Abstract
Uveitic glaucoma and neovascular glaucoma (NVG) exhibit distinct clinical characteristics, yet the specific molecular alterations in the aqueous humor (AH) associated with each subtype remain poorly understood. In this study, we performed a proteomic analysis of AH samples from patients with uveitic glaucoma (n = 7), NVG (n = 5), and age-matched cataract patients (controls, n = 8) to identify potential biomarkers and elucidate subtype-specific molecular pathways.
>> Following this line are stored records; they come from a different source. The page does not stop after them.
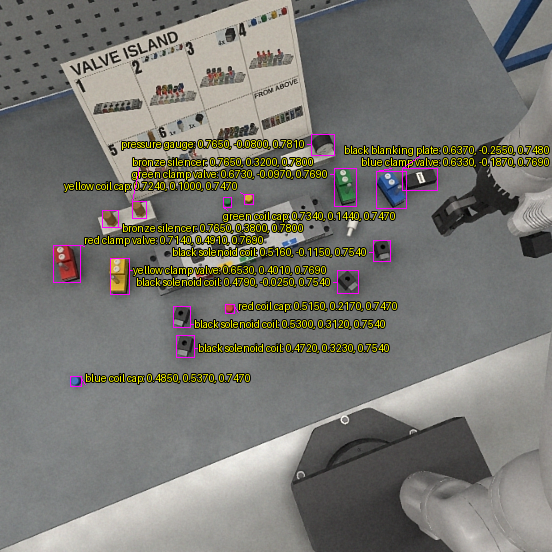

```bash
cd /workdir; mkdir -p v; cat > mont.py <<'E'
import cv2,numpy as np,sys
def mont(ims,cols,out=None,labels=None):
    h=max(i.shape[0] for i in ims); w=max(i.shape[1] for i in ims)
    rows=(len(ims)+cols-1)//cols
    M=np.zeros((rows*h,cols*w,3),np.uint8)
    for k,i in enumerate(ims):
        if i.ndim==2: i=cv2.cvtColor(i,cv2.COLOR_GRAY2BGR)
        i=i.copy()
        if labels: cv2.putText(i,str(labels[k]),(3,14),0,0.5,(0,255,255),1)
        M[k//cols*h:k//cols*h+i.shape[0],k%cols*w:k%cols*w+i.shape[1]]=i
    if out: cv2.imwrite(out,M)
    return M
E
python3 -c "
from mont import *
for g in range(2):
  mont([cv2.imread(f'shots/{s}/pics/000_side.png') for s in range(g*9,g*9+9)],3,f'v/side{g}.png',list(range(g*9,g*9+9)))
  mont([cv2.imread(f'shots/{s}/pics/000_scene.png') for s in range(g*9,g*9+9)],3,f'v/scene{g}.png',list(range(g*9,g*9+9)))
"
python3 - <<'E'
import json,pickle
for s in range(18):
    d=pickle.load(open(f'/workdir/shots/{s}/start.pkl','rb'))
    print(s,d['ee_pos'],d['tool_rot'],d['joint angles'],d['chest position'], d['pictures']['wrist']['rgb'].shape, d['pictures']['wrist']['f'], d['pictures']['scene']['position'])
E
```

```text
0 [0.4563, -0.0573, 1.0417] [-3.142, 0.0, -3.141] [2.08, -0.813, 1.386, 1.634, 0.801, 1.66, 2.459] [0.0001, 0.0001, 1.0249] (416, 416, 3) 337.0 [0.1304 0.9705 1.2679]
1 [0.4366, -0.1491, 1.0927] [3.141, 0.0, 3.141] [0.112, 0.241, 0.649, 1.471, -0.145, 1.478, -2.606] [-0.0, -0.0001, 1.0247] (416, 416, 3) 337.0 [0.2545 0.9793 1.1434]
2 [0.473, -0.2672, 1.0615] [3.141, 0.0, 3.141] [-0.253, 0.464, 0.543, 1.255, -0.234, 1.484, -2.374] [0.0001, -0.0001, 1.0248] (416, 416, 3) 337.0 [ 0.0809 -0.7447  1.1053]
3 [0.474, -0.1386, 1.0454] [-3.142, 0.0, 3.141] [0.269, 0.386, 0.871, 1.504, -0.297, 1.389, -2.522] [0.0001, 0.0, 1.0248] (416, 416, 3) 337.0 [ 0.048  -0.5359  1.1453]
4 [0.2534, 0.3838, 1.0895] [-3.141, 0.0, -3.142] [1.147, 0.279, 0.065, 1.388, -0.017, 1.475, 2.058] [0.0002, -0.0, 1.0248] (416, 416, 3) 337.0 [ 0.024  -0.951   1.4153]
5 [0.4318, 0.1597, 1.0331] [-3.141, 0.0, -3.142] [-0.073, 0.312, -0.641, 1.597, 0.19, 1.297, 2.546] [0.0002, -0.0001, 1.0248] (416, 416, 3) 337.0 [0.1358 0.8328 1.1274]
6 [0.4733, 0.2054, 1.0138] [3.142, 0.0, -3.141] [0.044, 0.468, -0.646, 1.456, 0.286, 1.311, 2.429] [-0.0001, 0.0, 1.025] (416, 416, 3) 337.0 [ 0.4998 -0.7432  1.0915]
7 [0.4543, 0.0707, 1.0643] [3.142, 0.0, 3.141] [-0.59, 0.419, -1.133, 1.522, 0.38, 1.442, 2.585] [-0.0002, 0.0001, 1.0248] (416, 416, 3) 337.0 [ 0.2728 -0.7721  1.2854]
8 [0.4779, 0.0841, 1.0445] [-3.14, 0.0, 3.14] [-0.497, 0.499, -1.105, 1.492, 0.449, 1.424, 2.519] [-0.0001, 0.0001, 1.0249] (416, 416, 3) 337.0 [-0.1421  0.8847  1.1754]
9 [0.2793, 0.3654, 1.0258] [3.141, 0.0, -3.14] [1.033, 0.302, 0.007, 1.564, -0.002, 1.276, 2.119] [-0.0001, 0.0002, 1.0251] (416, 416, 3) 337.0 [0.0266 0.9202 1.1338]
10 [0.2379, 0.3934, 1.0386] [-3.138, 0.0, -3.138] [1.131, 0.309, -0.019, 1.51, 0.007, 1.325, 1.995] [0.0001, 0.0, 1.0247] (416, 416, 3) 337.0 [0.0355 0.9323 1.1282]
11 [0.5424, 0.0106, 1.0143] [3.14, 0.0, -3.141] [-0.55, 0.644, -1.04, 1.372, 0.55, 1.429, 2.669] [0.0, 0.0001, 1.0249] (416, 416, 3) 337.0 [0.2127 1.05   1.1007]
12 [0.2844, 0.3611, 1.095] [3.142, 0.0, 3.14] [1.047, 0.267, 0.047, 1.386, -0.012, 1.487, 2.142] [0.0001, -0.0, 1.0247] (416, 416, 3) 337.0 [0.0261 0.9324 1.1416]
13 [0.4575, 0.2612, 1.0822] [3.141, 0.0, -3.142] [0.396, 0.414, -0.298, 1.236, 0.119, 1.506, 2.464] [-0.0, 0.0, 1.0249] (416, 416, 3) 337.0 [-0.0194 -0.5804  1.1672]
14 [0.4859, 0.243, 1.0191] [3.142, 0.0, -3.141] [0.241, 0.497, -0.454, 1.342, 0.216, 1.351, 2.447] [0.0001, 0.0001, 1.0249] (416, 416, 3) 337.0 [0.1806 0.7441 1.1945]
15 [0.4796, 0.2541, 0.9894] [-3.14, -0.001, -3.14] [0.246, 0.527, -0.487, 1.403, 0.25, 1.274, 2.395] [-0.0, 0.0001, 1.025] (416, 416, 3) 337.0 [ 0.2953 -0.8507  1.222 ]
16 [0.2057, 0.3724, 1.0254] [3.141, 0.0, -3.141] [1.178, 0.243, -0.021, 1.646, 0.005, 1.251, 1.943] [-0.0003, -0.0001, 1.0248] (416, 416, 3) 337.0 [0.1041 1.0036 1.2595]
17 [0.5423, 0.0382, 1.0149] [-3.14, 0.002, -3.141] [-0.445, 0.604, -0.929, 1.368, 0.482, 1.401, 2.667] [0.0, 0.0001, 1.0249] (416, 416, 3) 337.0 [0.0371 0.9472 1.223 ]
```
We applied advanced statistical approaches, including partial least squares discriminant analysis, multivariate receiver operating characteristic analysis, and least absolute shrinkage and selection operator regression, to identify key proteins involved in inflammation, fibrinolysis, and angiogenesis. Our results showed elevated levels of the complement components C1QC and C4A in both glaucoma subtypes, indicating a shared inflammatory profile, whereas pro-angiogenic factors such as SERPINF1 and HEXB were markedly upregulated in NVG, consistent with its neovascular phenotype. These findings underscore the distinct inflammatory and angiogenic signatures of uveitic glaucoma and NVG and provide novel insights into potential molecular targets for subtype-specific therapeutic strategies.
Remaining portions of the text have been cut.